The Secret Wife of Louis XIV

The real-life fairy tale of Françoise d’Aubigné, little-known second wife of France's Sun King.

The Secret Wife of Louis XIV: Françoise d’Aubigné, Madame de Maintenon By Veronica Buckley Farrar, Straus and Giroux 498 pp., $35

She was born into ignominious circumstances – in a French prison in 1635, to a 50-year-old father whose wife was the warden’s 24-year-old daughter, and who was a murderer, a national traitor, and an incorrigible con man. But despite her bleak beginning and itinerant childhood, Françoise d’Aubigné proved adept at navigating the most elite social circles of 17th-century France, eventually marrying royalty.

This real-life fairy tale is told with flair and compassion in Veronica Buckley’s The Secret Wife of Louis XIV. (Buckley’s first book was a biography of another extraordinary 17th-century figure, Queen Christina of Sweden.)

D’Aubigné might have had a better start in life: her scandalous father, Constant, stood to inherit a vast portion of his family’s wealth, including various estates and a governorship position in western France. But Constant was no aristocrat. His father considered him a “wretch” who “took to gaming and drinking,” and he disinherited him.

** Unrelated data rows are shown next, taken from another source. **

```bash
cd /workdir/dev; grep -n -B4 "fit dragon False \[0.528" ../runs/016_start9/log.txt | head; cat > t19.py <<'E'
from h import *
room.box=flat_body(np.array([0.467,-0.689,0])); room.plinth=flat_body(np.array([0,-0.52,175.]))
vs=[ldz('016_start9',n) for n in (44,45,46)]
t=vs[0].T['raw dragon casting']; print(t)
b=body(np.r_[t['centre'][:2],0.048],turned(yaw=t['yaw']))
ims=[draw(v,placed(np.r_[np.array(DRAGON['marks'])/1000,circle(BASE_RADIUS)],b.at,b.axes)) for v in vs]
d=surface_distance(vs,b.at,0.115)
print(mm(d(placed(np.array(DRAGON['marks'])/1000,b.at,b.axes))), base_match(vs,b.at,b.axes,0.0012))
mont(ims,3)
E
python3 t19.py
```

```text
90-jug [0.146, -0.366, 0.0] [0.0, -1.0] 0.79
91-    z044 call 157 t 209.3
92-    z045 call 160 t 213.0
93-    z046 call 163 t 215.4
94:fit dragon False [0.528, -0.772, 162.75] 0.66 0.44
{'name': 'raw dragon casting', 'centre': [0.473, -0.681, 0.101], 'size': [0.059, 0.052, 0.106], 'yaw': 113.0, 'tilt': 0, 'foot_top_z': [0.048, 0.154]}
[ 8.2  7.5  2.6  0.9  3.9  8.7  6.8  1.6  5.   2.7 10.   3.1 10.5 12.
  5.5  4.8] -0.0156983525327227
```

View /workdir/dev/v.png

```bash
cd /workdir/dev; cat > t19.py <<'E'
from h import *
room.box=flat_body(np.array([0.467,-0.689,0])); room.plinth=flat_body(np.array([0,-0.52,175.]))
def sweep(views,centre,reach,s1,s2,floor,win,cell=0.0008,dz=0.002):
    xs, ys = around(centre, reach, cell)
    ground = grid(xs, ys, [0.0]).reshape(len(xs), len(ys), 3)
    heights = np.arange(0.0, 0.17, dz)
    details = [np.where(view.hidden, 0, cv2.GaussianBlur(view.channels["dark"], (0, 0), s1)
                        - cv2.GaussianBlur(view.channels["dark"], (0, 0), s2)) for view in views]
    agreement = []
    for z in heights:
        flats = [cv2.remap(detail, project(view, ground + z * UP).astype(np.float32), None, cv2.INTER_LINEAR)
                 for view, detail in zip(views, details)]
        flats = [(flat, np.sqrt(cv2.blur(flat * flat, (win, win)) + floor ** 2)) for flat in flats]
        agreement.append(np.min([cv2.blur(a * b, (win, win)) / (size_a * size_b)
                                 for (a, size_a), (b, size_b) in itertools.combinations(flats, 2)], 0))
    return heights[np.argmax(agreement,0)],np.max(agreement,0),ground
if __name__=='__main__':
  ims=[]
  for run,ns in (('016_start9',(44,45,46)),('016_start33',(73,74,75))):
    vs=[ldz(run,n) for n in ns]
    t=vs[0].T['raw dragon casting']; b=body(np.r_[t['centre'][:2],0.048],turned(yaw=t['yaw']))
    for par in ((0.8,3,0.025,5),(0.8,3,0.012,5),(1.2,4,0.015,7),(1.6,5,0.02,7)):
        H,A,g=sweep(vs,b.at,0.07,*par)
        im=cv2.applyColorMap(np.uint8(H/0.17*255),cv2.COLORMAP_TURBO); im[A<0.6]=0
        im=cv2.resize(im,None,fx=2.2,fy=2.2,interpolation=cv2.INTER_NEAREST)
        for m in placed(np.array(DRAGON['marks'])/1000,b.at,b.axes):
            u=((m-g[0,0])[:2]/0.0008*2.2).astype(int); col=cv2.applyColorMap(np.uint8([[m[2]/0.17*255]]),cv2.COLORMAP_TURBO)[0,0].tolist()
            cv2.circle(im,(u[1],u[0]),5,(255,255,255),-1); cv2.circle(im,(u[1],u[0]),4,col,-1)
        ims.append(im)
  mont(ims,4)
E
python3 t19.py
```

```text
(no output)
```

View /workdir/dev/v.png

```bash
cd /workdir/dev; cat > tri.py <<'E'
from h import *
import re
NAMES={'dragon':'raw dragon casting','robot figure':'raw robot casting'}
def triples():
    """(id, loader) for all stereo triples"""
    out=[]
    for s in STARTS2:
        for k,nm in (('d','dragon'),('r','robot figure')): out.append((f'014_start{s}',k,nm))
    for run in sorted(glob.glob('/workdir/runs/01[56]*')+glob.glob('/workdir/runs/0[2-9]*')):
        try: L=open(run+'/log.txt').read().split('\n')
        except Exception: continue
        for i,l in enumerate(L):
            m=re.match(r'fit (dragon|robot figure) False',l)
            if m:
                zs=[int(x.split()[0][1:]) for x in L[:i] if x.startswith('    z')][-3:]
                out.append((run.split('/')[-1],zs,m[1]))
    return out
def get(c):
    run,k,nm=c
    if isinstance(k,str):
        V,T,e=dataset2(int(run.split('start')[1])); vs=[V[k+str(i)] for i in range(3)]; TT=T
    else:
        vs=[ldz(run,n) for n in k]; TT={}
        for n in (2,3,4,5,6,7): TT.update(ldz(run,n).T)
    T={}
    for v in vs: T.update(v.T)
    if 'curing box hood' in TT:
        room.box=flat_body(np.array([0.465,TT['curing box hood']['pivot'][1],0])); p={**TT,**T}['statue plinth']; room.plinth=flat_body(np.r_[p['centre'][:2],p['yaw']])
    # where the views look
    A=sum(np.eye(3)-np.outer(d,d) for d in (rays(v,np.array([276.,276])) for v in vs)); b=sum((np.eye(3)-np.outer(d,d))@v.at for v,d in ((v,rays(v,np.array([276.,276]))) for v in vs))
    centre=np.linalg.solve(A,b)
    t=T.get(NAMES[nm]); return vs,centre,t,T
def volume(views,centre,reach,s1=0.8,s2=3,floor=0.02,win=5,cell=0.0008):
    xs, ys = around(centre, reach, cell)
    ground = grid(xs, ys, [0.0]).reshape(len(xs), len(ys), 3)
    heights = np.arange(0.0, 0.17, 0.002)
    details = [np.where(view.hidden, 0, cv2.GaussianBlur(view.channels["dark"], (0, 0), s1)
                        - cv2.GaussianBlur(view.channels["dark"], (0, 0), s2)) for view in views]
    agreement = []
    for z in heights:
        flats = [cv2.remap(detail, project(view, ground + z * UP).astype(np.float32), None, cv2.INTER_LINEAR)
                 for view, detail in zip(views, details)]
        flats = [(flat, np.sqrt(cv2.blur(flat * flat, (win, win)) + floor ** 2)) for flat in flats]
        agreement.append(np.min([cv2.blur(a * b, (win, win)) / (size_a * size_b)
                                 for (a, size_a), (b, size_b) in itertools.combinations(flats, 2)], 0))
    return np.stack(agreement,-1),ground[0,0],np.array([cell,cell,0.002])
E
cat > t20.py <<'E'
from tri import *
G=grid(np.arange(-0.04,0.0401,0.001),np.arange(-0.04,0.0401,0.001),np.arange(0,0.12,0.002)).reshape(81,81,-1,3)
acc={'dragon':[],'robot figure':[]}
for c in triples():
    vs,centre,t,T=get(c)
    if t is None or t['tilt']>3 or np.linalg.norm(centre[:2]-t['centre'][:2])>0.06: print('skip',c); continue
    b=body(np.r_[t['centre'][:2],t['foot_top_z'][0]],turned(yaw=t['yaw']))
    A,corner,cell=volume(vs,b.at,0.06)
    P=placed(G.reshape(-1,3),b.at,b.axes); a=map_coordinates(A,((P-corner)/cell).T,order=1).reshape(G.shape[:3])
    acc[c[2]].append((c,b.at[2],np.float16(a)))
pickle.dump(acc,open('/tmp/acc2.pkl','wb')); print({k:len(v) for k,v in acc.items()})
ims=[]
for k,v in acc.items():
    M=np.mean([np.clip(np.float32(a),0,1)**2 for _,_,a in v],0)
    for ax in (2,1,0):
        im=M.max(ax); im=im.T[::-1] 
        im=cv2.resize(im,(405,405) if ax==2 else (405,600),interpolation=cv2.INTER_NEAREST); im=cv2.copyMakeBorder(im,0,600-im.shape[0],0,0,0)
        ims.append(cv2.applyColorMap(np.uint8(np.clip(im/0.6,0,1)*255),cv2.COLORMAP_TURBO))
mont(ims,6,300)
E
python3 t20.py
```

For Constant and his wife, Jeanne, a daughter was “a liability, draining the family purse for a paltry dowry to persuade some man to transfer her to his own account books.”

Thus d’Aubigné spent her childhood shipped off to different homes and caretakers, maintaining a chilly relationship with Jeanne, who bullied her daughter and was openly contemptuous. As the author notes, “cruelty, and from a mother’s hands, is a powerful catalyst in the forming of character.” Yet the girl proved resilient, intelligent, witty, kind – and, perhaps further riling her mother – exceptionally beautiful.

At age 15, penniless, d’Aubigné found her way to Paris, where she met Paul Scarron, a middle-aged man famous for his risqué poetry and for hosting one of the most sought-after literary salons, which drew the city’s cultural elite. He was also crippled and disfigured. “My body, it’s true, is most irregular,” he once said. “Pregnant women aren’t even allowed to look at me.” (In an odd coincidence, d’Aubigné’s father had once borrowed 1,148 livres from Scarron, and never repaid the debt.)

They married in 1651, even though Scarron “could do little more than scratch his back with a little stick and scribble with one crabbed hand.” As a minor, however resourceful, d’Aubigné knew that she had few options – and begging in the streets, as she once had, was not one of them. Marriage would provide security and companionship (two things she craved), and raise her status in Parisian society.

After Scarron died in 1660, d’Aubigné was hired as a governess by her friend Madame de Montespan. She was the favored mistress of King Louis XIV, who fathered Montespan’s illegitimate children. But the women fell out when the king began lusting after the virtuous governess, having grown tired of the demanding Montespan.

At first, d’Aubigné refused his advances, which she found distressing and “sinful,” but eventually she succumbed. She bought an estate at Maintenon with her earnings, and in 1678, the king gave her the title Marquise de Maintenon. When his long-suffering wife, Queen Marie-Thérèse died five years later, King Louis married d’Aubigné in a small ceremony. She was 48; the king, still “handsome and vigorous,” was 45. They lived at the spectacular Versailles, with its 452 bedrooms, where he had also moved his entire government and court.

He was utterly devoted to his new wife and regarded her as a confidante; she, in turn, loved him fiercely. The relationship was not without its dissatisfactions, yet he remained faithful and admired her many virtues, including “self-control, a keen sympathy for the suffering, and a distaste for frivolity and extravagance.” Although their marriage was an open secret, it could never be officially acknowledged – she was a queen with no crown – and sadly, she was well past the age of childbearing. She made her domain the education of children instead, establishing an innovative girls’ school that remains open today.

The king’s reign lasted 72 years, longer than any European monarch. He died in 1715, and his wife outlived him by four years. By the end of her life, she had given away most of her possessions and money.

With a narrative exceeding 400 pages, it’s impressive that this drama-filled biography never drags. Buckley demonstrates that d’Aubigné never fully shook the trauma of her wretched youth, and showed a lifelong empathy for the poor. “The Secret Wife” is a well-written tribute to a woman whose ascent to power and wealth was achieved through sheer determination – and even more remarkably, without sacrificing the virtue of kindness.

Carmela Ciuraru is the author of several anthologies, including “Poems for America.” She is writing a nonfiction book for HarperCollins.